- The Washington Times - Sunday, December 24, 2000

Nadine Pazder calls it the "three-bite rule," one she says is "guaranteed to get people through any kind of social event without gaining weight or [at least with] gaining very little weight."
Her rule? Take three bites of anything you want at any holiday party, but stop at that.
"The first bite is to let them know what kind of food it is, whether it's peanut butter or pate," says Ms. Pazder, a registered dietitian in Clearwater, Fla., and a spokeswoman for the American Dietetic Association.
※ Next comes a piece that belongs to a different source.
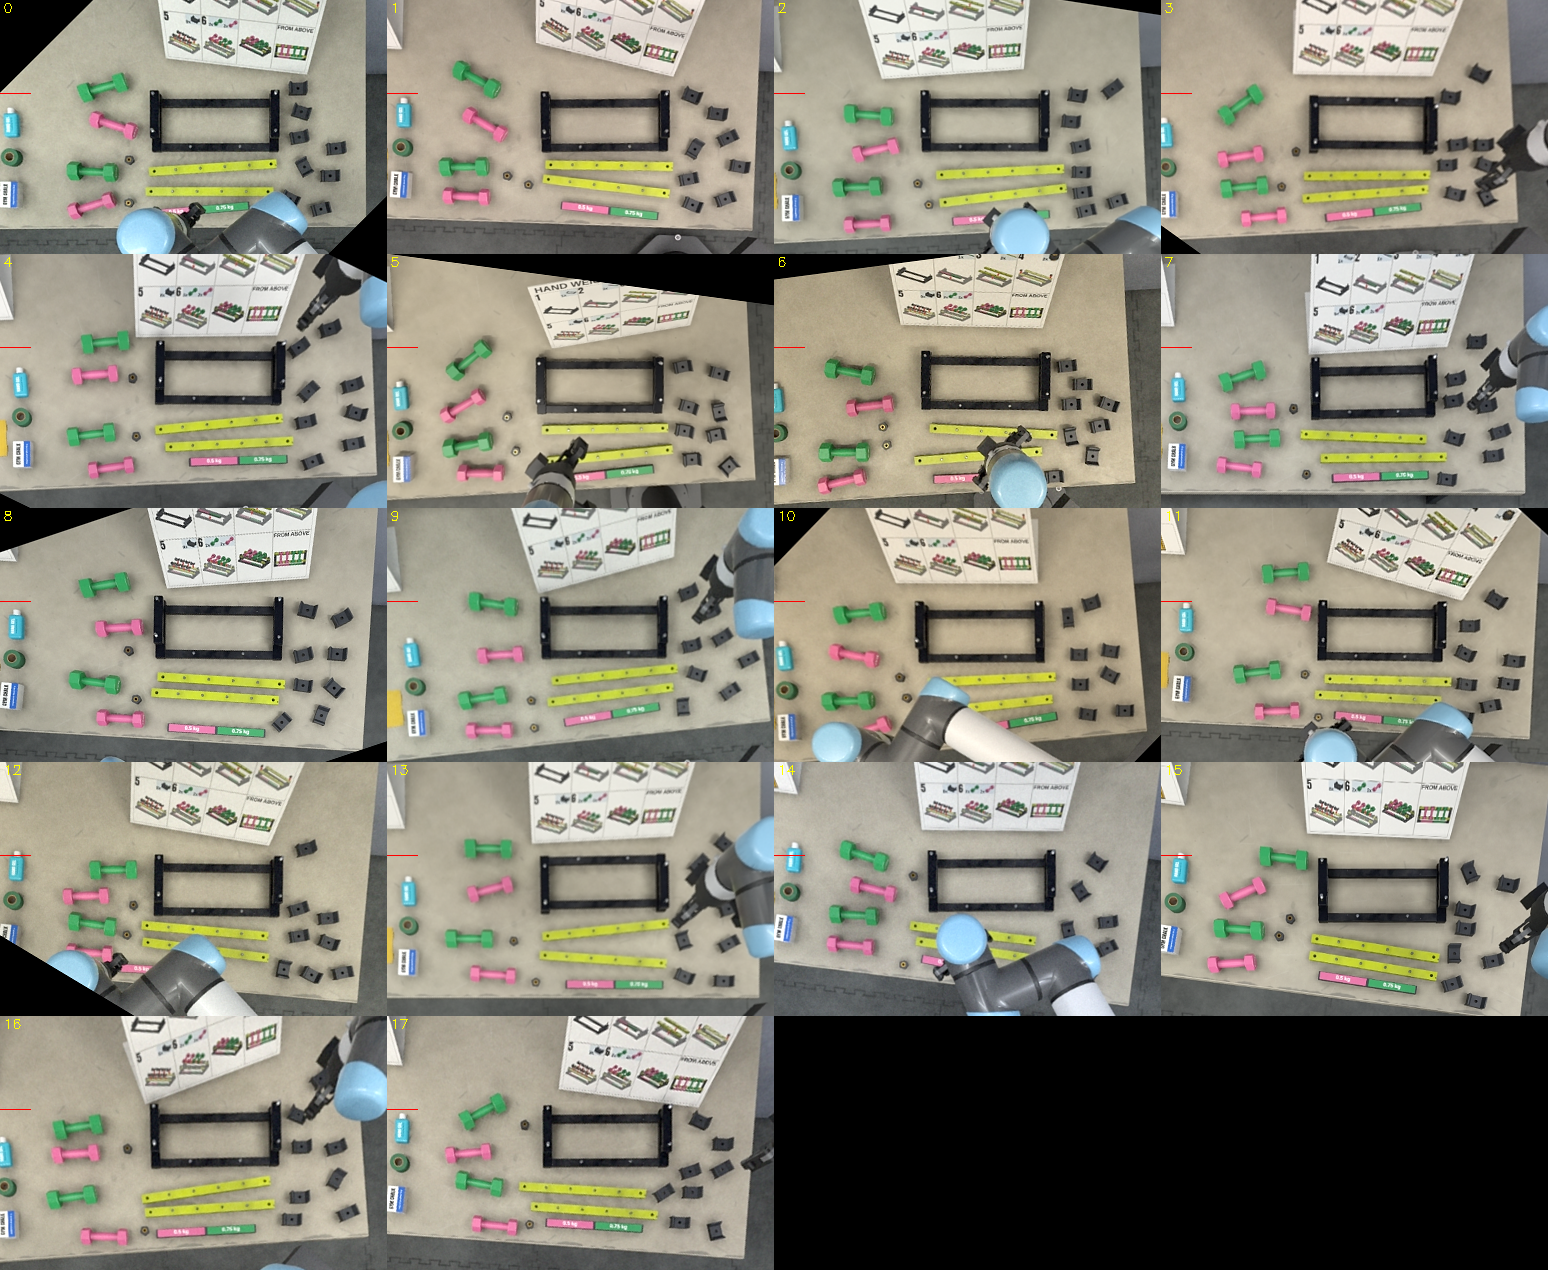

"The second bite is to see how good the food is, so you can tell your host or hostess with all sincerity when you leave, `The food was wonderful.' The third bite will tell you how the rest of the platter would have tasted, so you can move on.
"What that manages to do for you is allow you to try anything without feeling deprived, and it limits the portion for you. When you move through the buffet line, you can end up with a lot of food on your plate, and this helps avoid that."
Some people need all the help they can get when the holiday season approaches. The traditional Thanksgiving dinner is just the starter's pistol for a month-long series of office parties, family get-togethers and plates of cookies and brownies that mysteriously appear at work from willing-to-share co-workers.
Then, when people step on the scales in January, they find an extra pound or two or five.
It all adds up, although perhaps not as much as previously thought. Conventional wisdom has held that people gain an average of five pounds or so during the holidays, but a study published in the New England Journal of Medicine in March found that figure probably was exaggerated.
"They found that it's more like one to two pounds, which is the good news," says Tammy Baker, a registered dietitian in Scottsdale, Ariz. "But the bad news is that it frequently doesn't come off after the holiday season. So this accumulation is going on every year."
Ms. Baker says holiday celebrants need to focus on two areas when it comes to weight gain during the holidays what to do at parties and what to do around the house.
She says people can help themselves at home by limiting their baking and other kitchen preparations to items that don't allow for "sampling or nibbling," such as bread or homemade hot chocolate or apple cider. Cookies, brownies and other "nibbling" items make it easy to add calories here or there during the preparation process.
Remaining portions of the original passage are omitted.